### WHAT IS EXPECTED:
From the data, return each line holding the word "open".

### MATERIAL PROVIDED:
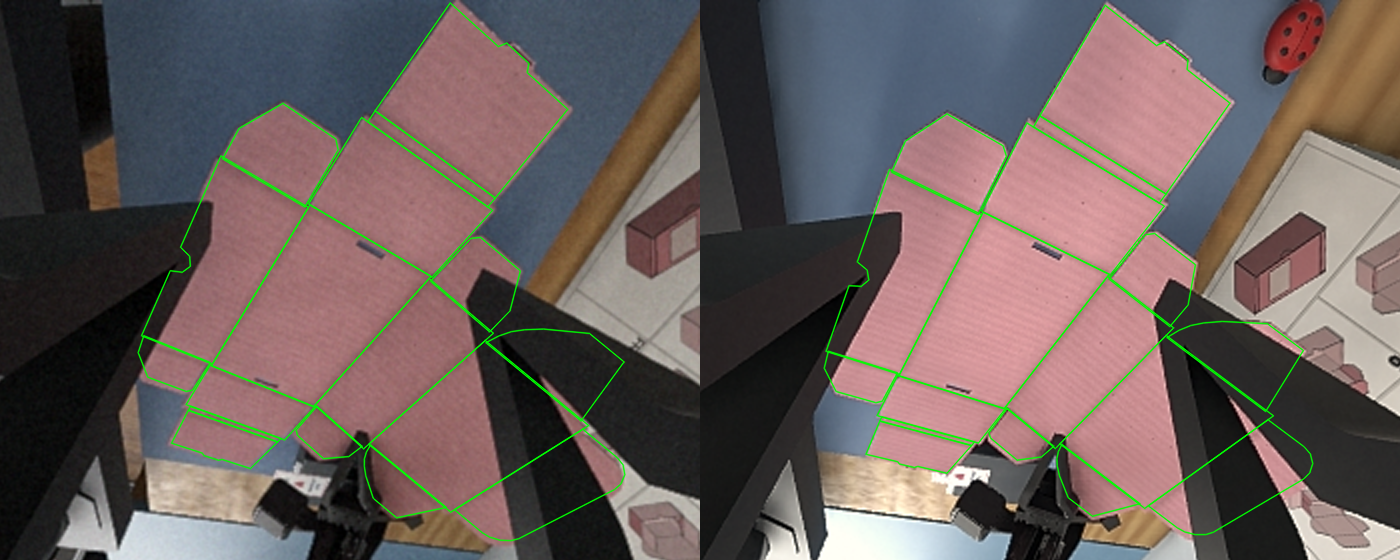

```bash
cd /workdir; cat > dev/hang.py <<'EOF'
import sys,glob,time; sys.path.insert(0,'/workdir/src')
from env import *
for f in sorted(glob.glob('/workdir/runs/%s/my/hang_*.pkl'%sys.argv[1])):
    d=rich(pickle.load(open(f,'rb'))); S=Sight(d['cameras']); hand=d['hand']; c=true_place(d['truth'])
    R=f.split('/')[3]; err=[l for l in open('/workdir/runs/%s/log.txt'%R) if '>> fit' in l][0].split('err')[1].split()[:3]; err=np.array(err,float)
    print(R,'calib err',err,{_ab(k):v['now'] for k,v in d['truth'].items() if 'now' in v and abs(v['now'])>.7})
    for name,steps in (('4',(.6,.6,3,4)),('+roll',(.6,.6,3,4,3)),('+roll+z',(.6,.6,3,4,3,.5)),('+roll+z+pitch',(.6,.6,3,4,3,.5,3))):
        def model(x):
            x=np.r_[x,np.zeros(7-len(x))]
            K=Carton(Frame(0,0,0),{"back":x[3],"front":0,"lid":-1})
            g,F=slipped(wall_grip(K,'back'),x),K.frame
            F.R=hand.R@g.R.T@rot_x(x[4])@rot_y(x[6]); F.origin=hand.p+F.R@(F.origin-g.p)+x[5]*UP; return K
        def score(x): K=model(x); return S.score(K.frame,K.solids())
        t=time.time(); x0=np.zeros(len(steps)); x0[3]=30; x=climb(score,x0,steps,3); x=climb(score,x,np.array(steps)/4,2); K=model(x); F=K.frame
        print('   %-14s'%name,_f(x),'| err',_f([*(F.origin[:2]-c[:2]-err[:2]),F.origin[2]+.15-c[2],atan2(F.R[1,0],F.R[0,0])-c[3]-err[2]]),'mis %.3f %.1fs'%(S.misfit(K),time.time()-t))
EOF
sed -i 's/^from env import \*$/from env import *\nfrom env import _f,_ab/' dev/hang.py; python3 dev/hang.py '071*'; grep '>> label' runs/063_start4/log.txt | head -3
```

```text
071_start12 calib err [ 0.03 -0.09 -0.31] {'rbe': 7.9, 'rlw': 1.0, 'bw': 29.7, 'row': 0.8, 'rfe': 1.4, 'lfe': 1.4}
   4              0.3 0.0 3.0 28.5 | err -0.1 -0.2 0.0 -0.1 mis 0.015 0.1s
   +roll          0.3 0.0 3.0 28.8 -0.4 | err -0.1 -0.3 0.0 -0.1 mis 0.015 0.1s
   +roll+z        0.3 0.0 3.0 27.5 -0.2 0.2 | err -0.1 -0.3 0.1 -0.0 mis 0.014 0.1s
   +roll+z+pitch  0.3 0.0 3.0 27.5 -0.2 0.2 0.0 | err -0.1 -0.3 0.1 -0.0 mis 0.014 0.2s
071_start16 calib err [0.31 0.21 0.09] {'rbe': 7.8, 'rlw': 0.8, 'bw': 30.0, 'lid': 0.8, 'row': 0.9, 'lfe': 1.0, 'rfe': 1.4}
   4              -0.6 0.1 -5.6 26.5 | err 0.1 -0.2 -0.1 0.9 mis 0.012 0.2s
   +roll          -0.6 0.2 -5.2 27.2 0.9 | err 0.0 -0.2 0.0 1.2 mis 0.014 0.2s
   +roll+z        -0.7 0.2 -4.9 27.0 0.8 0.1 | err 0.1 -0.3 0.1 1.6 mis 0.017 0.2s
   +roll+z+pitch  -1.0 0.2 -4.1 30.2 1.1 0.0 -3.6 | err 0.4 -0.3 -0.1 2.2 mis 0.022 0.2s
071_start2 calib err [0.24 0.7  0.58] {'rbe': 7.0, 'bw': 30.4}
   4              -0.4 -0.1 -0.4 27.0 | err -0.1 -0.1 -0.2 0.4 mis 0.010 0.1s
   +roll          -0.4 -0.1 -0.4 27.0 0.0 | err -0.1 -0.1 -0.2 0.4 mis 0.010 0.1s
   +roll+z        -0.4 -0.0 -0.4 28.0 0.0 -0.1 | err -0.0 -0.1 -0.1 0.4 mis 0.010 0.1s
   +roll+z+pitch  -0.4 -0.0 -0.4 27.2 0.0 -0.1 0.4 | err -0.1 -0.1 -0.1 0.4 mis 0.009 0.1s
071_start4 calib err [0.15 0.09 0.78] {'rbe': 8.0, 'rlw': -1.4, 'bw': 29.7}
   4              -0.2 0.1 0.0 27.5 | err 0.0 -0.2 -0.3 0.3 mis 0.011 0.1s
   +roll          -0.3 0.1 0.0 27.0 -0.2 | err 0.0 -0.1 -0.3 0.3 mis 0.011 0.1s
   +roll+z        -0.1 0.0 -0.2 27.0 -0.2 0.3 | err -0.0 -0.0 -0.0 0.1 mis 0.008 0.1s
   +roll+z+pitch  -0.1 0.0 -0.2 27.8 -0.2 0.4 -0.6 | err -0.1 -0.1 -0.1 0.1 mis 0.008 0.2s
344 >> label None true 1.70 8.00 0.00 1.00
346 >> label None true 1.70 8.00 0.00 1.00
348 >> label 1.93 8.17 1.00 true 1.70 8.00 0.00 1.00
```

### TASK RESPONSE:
    d=rich(pickle.load(open(f,'rb'))); S=Sight(d['cameras']); hand=d['hand']; c=true_place(d['truth'])
    R=f.split('/')[3]; err=[l for l in open('/workdir/runs/%s/log.txt'%R) if '>> fit' in l][0].split('err')[1].split()[:3]; err=np.array(err,float)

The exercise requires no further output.